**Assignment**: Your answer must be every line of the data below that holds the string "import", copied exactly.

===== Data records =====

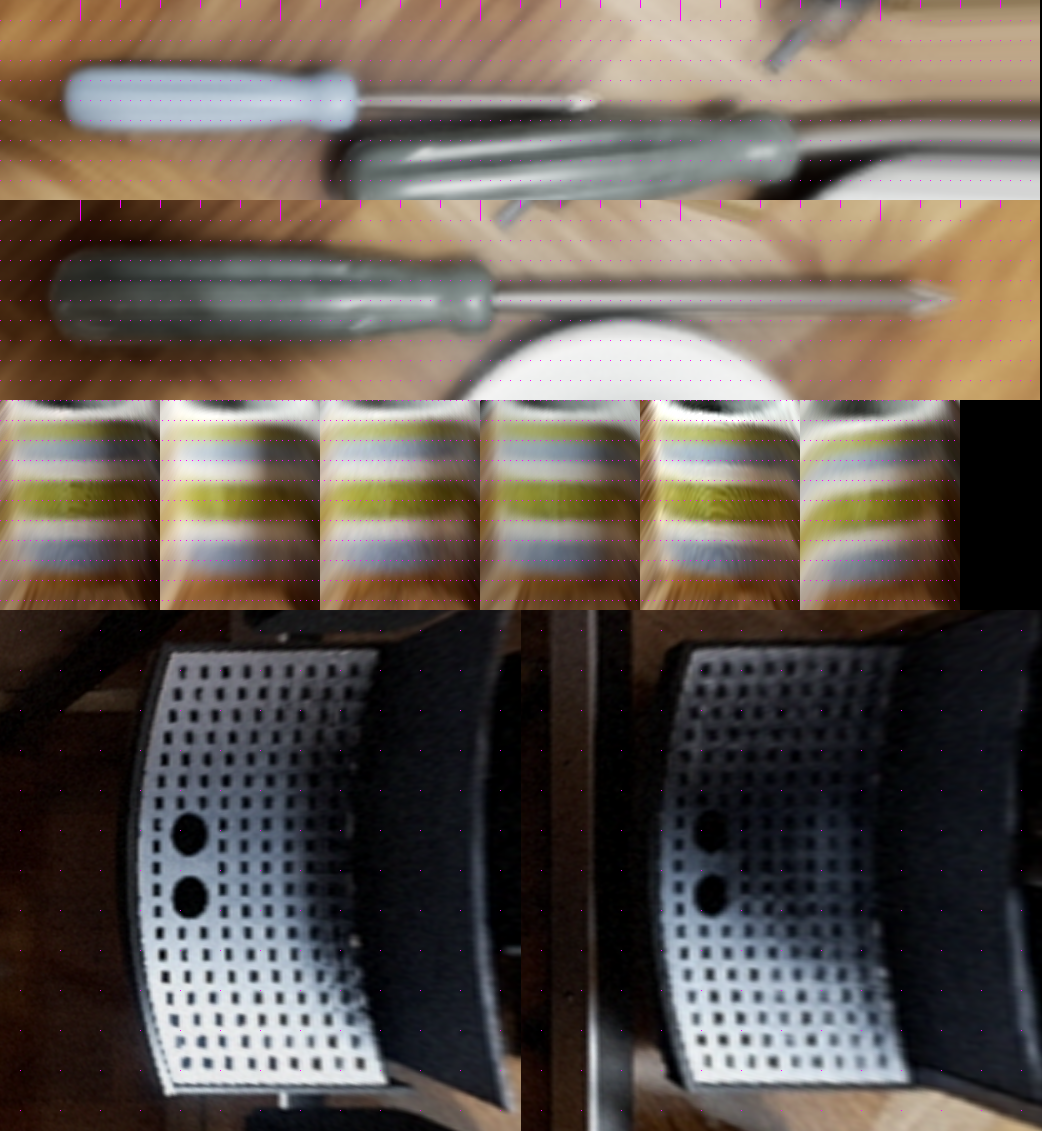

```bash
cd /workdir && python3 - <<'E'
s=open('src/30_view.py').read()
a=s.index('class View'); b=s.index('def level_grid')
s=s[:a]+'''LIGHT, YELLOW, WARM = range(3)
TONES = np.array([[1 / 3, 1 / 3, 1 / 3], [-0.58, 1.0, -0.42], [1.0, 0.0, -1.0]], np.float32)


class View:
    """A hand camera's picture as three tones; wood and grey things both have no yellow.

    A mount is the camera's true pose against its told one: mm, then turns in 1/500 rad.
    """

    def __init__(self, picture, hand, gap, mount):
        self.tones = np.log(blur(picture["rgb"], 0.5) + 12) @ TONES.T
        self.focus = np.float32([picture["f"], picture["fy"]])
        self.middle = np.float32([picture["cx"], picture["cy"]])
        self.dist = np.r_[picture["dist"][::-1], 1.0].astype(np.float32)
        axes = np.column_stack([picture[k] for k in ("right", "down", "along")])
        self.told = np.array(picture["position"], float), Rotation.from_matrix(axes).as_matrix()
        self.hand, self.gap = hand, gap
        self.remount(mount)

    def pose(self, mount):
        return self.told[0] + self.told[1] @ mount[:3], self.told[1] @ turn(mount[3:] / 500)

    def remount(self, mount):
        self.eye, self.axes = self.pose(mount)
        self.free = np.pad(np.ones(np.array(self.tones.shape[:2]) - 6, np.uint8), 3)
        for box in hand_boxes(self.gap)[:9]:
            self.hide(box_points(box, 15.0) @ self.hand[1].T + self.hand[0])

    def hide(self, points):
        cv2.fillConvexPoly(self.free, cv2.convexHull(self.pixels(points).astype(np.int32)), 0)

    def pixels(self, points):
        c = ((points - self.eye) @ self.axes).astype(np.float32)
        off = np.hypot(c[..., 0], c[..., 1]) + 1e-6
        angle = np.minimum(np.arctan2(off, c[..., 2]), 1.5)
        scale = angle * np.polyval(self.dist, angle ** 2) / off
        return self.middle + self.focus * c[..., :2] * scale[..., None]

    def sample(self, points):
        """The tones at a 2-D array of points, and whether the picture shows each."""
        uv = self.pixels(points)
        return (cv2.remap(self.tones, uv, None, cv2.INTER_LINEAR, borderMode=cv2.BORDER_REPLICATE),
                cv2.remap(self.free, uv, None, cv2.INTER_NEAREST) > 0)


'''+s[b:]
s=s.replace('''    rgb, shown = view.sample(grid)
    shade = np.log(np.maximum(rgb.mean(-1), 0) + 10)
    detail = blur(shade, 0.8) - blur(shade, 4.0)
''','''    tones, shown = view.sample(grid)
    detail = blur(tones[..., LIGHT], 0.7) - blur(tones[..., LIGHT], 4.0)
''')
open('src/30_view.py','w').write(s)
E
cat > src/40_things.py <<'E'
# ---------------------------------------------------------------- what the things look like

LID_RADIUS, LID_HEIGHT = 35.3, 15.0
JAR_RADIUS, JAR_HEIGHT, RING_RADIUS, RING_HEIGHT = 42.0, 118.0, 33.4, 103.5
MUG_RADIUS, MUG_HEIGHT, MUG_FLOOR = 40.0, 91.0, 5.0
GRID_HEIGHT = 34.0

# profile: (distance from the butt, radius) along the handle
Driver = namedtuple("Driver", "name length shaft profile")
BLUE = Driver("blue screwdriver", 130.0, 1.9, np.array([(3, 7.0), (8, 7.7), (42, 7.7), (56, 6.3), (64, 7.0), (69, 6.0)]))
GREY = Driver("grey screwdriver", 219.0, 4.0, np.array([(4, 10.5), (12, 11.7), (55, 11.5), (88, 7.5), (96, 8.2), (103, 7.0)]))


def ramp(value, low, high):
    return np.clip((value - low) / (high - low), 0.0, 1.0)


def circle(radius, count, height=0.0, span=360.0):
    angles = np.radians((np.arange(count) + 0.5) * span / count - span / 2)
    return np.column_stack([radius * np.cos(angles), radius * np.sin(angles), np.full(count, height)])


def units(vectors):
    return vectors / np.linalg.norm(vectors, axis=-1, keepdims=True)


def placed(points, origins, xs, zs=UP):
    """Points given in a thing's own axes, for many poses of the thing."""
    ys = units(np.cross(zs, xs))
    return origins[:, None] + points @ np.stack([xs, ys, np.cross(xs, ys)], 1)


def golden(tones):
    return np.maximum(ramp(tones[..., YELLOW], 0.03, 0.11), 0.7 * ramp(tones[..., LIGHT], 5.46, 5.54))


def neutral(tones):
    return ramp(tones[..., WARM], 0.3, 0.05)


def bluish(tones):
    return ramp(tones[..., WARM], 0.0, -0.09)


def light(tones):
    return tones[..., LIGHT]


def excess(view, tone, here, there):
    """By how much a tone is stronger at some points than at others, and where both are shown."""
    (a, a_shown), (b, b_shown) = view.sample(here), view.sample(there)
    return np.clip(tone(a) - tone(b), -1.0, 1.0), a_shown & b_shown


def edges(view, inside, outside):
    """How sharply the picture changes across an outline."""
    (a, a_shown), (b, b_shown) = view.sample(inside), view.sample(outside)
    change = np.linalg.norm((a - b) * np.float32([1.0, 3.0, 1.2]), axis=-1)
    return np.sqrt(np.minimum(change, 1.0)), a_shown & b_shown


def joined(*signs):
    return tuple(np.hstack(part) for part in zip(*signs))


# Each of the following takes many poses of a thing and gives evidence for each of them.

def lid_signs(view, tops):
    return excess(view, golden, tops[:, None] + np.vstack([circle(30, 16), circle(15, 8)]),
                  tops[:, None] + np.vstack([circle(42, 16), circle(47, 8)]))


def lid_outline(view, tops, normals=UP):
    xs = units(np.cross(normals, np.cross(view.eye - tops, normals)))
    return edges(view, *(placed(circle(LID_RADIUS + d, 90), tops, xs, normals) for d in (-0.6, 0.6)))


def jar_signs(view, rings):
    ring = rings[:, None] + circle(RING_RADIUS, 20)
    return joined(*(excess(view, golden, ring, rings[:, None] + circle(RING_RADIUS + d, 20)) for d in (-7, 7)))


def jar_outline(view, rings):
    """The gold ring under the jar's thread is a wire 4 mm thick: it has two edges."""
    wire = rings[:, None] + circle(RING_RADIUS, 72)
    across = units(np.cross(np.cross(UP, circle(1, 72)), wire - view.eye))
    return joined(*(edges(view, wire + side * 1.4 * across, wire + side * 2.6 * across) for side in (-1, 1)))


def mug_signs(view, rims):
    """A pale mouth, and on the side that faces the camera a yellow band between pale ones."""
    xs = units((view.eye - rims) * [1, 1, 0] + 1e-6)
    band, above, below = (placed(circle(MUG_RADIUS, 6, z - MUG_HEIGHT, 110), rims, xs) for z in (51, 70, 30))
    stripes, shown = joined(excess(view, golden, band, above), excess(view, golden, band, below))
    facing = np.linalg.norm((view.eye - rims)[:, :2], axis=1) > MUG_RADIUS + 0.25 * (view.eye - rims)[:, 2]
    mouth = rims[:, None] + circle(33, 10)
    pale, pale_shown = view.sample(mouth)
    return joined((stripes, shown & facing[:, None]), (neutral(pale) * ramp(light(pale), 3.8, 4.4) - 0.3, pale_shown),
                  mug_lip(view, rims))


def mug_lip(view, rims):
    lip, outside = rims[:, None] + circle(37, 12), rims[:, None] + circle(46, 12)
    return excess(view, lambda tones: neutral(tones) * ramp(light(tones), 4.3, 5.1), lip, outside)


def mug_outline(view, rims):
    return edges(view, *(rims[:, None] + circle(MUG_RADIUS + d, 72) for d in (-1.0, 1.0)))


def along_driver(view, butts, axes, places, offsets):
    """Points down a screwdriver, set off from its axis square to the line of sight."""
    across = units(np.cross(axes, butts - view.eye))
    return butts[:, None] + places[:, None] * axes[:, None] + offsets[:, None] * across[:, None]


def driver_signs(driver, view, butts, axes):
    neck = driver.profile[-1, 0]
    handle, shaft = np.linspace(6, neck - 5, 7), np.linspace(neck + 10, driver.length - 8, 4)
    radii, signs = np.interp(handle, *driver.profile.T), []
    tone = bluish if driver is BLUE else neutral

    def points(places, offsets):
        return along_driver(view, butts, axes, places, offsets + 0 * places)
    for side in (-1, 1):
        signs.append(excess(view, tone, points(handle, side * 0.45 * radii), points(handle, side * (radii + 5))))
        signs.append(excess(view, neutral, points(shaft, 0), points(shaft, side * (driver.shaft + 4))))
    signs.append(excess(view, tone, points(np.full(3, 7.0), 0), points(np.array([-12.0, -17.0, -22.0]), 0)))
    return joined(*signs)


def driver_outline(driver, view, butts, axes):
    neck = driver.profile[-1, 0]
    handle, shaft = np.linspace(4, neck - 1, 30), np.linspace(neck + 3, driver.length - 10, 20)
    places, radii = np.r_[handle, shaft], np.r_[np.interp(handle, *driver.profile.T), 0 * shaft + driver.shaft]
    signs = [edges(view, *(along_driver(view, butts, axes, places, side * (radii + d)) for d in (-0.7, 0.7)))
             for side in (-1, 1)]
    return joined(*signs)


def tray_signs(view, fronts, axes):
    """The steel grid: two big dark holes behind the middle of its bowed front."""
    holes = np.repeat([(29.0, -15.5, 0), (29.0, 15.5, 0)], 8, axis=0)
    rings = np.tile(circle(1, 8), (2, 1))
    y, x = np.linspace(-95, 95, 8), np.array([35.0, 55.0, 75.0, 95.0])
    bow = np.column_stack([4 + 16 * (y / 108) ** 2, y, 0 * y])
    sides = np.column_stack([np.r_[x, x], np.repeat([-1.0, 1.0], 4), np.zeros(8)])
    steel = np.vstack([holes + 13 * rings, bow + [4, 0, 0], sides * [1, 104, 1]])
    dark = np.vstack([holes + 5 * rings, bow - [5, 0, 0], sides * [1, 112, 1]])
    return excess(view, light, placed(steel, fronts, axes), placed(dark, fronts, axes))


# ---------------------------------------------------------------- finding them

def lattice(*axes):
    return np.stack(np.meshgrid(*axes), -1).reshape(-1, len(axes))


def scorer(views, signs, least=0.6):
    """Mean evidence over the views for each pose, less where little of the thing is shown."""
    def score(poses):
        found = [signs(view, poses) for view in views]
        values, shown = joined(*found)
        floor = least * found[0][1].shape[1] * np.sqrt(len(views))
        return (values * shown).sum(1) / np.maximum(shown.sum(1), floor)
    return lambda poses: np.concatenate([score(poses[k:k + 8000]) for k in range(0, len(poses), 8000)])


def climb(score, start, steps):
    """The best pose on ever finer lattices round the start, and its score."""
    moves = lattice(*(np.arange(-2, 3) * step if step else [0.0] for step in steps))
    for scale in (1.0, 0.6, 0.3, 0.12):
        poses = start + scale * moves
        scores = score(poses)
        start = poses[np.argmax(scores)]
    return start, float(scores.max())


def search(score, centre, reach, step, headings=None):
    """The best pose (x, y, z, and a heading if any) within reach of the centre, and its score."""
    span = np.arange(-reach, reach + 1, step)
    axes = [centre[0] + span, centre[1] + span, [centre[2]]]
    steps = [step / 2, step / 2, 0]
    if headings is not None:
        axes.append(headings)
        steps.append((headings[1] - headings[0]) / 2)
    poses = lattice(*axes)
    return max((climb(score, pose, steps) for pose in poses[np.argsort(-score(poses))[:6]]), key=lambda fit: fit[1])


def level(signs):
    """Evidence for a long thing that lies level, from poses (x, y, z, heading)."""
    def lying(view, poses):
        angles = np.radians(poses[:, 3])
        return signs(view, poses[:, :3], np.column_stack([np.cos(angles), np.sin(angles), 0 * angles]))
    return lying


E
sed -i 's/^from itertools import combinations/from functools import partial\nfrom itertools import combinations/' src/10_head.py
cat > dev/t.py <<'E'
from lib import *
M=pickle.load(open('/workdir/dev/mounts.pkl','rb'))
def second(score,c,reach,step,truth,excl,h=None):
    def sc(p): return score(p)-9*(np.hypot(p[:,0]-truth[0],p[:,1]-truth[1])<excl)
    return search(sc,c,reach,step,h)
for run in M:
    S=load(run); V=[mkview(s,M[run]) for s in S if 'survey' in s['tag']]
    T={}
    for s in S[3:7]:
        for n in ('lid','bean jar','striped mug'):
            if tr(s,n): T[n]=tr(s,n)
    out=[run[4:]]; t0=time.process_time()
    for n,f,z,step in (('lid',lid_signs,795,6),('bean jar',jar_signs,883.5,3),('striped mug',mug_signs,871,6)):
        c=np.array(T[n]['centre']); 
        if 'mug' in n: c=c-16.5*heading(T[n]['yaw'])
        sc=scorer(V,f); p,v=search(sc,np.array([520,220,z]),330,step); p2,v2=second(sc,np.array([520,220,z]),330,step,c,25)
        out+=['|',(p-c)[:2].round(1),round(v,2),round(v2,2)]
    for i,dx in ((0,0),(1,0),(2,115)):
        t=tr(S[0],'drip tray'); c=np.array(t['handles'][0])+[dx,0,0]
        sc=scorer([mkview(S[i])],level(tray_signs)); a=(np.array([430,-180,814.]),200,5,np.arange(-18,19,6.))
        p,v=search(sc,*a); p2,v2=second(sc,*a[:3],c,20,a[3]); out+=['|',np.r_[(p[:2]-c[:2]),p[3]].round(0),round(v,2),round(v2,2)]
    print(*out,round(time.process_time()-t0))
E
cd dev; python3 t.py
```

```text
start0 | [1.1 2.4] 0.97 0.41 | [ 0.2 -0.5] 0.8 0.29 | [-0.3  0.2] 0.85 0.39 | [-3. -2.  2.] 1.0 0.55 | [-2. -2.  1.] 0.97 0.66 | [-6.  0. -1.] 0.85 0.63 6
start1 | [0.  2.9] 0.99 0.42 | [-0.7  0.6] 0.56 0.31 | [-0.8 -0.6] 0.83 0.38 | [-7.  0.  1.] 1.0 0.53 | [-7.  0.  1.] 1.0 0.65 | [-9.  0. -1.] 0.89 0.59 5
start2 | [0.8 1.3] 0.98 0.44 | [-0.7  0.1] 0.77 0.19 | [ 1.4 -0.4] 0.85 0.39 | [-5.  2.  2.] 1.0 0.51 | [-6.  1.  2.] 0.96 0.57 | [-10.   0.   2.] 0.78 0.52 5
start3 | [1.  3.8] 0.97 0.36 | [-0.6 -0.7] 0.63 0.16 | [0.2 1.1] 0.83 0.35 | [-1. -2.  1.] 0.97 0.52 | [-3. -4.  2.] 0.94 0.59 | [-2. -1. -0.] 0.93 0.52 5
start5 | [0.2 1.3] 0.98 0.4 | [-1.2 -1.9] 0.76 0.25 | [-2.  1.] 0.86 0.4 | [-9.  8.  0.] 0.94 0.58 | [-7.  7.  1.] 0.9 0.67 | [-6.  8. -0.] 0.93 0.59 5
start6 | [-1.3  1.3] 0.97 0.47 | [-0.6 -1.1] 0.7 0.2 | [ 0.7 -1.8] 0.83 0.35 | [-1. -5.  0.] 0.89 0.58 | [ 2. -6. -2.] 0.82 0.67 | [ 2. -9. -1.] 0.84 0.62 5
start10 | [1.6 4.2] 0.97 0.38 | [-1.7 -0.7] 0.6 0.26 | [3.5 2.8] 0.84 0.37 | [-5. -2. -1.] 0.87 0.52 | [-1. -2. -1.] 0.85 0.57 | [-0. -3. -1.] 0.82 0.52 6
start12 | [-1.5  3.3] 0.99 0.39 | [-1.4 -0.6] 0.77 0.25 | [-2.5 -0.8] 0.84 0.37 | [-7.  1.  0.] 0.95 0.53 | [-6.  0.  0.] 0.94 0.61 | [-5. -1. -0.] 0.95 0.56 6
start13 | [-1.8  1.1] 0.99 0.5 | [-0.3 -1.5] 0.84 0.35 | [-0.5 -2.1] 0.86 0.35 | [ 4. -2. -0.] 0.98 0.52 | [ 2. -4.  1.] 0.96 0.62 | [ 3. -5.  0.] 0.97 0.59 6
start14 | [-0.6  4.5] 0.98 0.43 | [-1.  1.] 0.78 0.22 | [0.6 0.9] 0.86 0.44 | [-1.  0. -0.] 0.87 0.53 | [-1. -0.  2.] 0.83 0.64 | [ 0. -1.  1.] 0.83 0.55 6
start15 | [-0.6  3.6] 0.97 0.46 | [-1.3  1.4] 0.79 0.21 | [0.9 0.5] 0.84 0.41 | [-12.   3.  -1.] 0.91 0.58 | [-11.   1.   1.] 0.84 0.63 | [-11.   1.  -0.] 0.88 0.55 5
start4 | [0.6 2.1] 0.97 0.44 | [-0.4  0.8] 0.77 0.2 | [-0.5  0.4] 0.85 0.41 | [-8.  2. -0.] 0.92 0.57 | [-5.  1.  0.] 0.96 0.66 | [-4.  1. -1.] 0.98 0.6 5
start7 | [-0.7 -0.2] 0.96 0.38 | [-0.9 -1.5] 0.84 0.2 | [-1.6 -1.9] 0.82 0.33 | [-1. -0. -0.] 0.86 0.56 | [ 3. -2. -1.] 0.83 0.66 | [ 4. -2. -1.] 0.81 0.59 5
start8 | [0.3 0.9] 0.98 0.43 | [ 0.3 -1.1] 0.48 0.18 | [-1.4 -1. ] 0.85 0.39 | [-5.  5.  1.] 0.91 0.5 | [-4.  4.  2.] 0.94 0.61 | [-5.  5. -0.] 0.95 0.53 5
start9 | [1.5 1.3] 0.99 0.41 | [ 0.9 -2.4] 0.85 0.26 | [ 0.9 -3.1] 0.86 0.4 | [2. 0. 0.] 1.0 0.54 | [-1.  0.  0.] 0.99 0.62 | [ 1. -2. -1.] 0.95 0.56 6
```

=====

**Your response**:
sed -i 's/^from itertools import combinations/from functools import partial\nfrom itertools import combinations/' src/10_head.py
from lib import *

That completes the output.